The hypocritical self: Actors, acting, and identity in Greek and Roman culture

Anne Elizabeth Duncan, University of Pennsylvania

Abstract

This project assesses Greek and Roman cultural responses to the phenomenon of theater, especially the effect which mimesis was believed to have on one's sense of identity. Actors were often viewed as capable of deliberately fabricating or falsifying their identities. Numerous sources reveal an uneasy fascination with actors and acting, from the writings of intellectuals to the abundant theatrical anecdotes that provide a kind of “popular literary theory.” This project examines these sources, along with dramatic texts addressing the issue of mimesis, in order to trace cultural attitudes to mimesis at Greece and Rome during different periods ranging from the late fifth century BCE to the early Roman Empire.
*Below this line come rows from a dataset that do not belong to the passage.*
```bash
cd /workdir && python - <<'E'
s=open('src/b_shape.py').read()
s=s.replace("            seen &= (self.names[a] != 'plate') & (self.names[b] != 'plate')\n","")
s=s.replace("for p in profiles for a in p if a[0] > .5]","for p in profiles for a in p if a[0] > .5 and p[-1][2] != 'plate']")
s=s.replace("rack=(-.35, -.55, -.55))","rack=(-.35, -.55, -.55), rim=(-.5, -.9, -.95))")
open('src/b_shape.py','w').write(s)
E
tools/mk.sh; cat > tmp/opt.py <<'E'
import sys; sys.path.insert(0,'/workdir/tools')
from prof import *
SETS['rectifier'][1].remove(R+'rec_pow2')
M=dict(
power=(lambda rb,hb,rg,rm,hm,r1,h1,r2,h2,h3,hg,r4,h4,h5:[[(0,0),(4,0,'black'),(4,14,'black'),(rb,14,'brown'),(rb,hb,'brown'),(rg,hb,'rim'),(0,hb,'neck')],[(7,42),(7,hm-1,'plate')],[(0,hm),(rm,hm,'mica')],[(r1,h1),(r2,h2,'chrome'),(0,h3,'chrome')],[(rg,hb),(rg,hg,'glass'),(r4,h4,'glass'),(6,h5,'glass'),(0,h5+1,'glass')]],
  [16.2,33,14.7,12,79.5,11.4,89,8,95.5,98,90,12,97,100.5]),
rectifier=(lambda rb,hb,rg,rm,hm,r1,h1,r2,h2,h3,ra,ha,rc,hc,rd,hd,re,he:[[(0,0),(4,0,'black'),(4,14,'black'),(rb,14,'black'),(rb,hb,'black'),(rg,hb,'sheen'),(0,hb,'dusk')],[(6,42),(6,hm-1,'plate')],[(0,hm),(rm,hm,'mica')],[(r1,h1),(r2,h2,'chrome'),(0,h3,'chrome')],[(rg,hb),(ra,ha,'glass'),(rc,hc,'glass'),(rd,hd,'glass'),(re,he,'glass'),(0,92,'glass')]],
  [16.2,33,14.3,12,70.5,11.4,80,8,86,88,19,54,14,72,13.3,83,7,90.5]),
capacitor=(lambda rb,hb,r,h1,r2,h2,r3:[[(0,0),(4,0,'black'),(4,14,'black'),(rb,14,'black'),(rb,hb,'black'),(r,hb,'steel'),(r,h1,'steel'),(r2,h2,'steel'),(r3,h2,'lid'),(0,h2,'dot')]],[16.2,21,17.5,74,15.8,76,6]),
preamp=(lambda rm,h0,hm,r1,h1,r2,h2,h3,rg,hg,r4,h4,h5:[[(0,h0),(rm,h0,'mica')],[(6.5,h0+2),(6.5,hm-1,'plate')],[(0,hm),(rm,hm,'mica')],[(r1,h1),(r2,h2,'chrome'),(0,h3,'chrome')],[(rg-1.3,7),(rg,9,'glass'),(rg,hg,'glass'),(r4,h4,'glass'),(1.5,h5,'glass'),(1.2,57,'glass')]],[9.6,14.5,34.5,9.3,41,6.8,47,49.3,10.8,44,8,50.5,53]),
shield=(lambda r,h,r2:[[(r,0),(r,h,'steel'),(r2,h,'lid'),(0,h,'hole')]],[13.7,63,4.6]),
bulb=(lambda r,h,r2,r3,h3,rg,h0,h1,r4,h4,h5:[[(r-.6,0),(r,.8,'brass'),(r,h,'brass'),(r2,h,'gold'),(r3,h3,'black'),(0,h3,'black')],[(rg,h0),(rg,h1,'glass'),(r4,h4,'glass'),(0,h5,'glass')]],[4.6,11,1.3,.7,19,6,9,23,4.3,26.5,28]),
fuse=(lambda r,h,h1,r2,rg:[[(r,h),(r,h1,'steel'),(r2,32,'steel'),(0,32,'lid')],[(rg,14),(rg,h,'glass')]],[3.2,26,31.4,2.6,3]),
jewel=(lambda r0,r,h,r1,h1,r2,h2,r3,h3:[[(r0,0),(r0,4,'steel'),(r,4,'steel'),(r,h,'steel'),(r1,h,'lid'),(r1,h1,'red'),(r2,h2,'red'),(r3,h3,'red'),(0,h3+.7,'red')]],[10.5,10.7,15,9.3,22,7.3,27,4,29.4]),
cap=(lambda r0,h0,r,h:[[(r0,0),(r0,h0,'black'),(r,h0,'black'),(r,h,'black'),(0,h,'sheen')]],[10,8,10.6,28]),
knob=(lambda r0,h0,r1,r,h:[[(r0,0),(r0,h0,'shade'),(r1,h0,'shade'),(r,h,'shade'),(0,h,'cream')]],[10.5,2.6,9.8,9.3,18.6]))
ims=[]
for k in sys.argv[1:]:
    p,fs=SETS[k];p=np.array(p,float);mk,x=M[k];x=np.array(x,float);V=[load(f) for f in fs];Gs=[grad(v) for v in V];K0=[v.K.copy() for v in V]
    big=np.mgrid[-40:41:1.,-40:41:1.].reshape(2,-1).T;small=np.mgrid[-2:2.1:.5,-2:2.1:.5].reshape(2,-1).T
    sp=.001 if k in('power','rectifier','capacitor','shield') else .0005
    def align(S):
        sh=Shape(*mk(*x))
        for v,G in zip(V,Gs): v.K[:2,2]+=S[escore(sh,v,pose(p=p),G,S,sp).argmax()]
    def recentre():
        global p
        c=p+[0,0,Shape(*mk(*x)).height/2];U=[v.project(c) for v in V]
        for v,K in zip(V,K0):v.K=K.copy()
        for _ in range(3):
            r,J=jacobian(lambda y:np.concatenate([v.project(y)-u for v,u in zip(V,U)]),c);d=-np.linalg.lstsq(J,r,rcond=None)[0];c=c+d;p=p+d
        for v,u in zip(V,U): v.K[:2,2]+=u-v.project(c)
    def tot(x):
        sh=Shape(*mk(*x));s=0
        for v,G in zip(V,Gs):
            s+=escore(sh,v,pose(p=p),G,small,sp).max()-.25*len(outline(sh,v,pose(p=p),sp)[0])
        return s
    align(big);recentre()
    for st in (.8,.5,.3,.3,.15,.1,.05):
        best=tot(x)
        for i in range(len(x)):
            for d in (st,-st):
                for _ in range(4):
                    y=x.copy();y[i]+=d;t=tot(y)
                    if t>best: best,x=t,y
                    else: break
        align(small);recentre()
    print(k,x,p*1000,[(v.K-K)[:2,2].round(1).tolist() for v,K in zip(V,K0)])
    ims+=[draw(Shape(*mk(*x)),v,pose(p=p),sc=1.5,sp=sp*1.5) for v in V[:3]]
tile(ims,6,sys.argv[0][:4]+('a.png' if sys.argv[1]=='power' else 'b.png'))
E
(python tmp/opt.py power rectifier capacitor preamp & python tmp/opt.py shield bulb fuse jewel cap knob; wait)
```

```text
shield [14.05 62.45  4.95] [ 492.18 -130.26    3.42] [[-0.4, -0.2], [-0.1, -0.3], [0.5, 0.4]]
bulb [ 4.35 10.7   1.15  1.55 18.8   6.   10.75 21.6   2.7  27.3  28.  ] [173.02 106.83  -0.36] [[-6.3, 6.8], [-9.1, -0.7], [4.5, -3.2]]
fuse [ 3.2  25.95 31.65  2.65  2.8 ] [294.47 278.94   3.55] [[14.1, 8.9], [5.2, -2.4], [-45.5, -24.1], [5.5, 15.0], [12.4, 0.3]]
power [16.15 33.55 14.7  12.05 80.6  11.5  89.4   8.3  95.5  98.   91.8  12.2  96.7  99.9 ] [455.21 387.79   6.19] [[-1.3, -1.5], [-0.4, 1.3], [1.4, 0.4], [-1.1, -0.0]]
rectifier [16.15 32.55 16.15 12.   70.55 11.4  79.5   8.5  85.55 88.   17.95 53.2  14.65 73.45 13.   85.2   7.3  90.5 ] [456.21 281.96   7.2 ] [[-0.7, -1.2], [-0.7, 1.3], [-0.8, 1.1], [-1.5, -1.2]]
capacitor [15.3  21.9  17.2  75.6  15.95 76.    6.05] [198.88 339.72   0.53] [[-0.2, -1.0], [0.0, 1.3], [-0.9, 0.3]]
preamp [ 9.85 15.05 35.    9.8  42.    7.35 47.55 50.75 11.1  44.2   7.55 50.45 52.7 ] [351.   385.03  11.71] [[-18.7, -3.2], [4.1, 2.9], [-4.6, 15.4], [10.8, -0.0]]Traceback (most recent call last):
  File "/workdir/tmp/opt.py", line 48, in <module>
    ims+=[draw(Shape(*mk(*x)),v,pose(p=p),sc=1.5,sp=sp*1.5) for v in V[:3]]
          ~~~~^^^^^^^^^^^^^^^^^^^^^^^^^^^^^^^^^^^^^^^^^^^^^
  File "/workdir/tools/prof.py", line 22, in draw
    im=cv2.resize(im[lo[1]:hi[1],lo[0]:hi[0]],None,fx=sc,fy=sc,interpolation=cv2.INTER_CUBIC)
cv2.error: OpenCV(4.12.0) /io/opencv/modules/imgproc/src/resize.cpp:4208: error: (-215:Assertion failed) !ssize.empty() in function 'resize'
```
Chapter 1 treats the fifth-century tragedian Agathon as a figure for the actor, reading his depictions in Plato's Symposium and Aristophanes' Thesmophoriazousae as evidence of the anxieties that the self-fashioning, gender-transgressing actor could arouse in Classical Athens. Chapter 2 looks at the construction of the rivalry between the orators Aeschines and Demosthenes as a contest between a dissembling former actor and a sincere patriot. Chapter 3 forms a bridge between Greek and Roman theatrical traditions by reading two stock characters in comedy, the “impostor” and the parasite, as figures for the actor in the Greek and Roman worlds. Chapter 4 examines the famous Republican actor Roscius, a native Roman and a free man, in light of Roman attitudes toward actors and slaves. Cicero's Pro Roscio inverts stereotypes about actors as dissolute deceivers in order to defend its subject; Plautus' Captivi depicts a crafty slave “passing” as a free man. These texts, together with anecdotes about Roscius, suggest a deep Roman anxiety about acting as enabling a threatening social mobility, or even as exposing the fundamental arbitrariness of Roman society. The conclusion pursues the actor's threat to identity into the Empire, suggesting that as the public found “traditional” mimetic performance dull, the impulse to seek more radical forms of mimesis caused a theatricalization of “real life.” ^

Subject Area

Literature, Classical

Recommended Citation

Anne Elizabeth Duncan, "The hypocritical self: Actors, acting, and identity in Greek and Roman culture" (January 1, 2000). Dissertations available from ProQuest. Paper AAI9965471.